To be a living temple of God is to make sure God is always a welcome guest, keeping the temple of our body and soul pure and clean, a fitting house of worship for him. Sometimes we desecrate our temple. We can neglect or take advantage of the vulnerable and turn our back on the smallest among us. We can degrade what should be a place of God into a place of scandal.

If then Christ enters, overturns your tables, and drives out impure things, rejoice in understanding that the same loving zeal that led him to purify the temple also motivates him to expel anything that doesn’t belong in the home and temple of God that you are. Zeal for his house, zeal for our salvation, still consumes him, and not only should we be grateful for his zealous love but share in that zeal. 

To be a living temple of God comes with the great joy and staggering realization that God chooses to dwell within us. He comes to live in us, to make his home with us, to strengthen us, to help us, to fill us with his joy, and to make our joy complete. This reality changes sadness into joy, darkness into light, suffering into deeper union, and even death into life. How can we, like Mary, not burst out in a Magnificat at how the Lord makes it possible for our souls to magnify him within and our spirits and bodies to rejoice in the presence of God our savior?

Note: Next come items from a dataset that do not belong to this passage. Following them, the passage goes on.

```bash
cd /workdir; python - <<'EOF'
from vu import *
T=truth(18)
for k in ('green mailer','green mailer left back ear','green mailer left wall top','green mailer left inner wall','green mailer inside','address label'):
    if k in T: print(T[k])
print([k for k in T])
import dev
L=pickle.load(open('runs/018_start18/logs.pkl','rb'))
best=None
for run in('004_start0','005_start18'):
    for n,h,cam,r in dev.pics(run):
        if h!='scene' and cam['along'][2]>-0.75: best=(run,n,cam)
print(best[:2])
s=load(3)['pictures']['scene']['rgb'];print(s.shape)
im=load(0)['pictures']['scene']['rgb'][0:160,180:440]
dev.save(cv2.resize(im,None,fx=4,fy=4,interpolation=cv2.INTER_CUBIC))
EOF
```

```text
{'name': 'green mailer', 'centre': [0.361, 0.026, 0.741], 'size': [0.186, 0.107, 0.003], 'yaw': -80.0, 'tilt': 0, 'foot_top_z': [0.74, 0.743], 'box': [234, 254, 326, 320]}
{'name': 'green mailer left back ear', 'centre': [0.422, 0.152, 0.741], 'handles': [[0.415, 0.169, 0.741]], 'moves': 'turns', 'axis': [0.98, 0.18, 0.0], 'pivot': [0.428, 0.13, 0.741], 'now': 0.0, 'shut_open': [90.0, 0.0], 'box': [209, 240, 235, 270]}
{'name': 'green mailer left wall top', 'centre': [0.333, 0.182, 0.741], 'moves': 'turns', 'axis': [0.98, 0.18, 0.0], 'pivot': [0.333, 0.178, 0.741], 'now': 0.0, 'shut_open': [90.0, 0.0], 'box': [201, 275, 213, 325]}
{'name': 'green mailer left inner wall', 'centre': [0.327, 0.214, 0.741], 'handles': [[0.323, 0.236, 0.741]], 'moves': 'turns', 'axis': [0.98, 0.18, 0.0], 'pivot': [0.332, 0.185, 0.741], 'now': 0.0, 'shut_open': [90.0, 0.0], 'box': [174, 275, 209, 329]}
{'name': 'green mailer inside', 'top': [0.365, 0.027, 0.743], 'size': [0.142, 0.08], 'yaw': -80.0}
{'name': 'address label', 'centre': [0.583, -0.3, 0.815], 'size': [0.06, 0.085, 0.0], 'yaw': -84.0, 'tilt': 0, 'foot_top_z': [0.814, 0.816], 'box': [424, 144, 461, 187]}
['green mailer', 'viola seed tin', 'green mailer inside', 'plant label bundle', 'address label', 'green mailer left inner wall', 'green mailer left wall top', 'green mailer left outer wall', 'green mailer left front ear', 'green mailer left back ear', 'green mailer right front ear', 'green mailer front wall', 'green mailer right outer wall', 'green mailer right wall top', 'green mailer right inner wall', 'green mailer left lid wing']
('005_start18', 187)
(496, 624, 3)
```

To be a living temple of God is to make sure that the temple is put to good use in the worship and service of God and others. The Father’s house is meant to be a house of prayer. It’s so sad whenever we see a closed or run-down parish. It would be infinitely sadder to allow ourselves to become spiritually dilapidated. We are intended to be a house of worship, where Jesus’ word resonates, centers where the fruit of prayer and charity bloom, holy places in thought and deed, sanctuaries where God is at the center and adored rather than ourselves or various idols. When we miss this ideal then perhaps the zealous healing anger of Jesus is just what is needed. 

Jealously guard the cleanliness of God’s temple. When through sin we’ve desecrated the temple of God’s presence, God himself seeks to clean it through the Sacrament of Reconciliation, to clean and to reconsecrate it through a good confession, restoring your soul to its baptismal beauty. 

We become ever more the temple of God, the dwelling place of the Most High, when we receive God within during Holy Communion. Every time we receive the Eucharist it is a rededication of the temple we became at baptism. God the Father gives us the grace to become an ever more worthy resting place for Emmanuel, God living within us.

Just as in spring cleaning our family worked with fervor and dedication, zealously clean and maintain your temple, knowing that your efforts are never in vain. Zealously guard the sanctity of your temple, as a center of worship and service to the Lord. Invite the Lord Jesus to drive out whatever is unfit, whatever is not holy or consecrated to God and his service.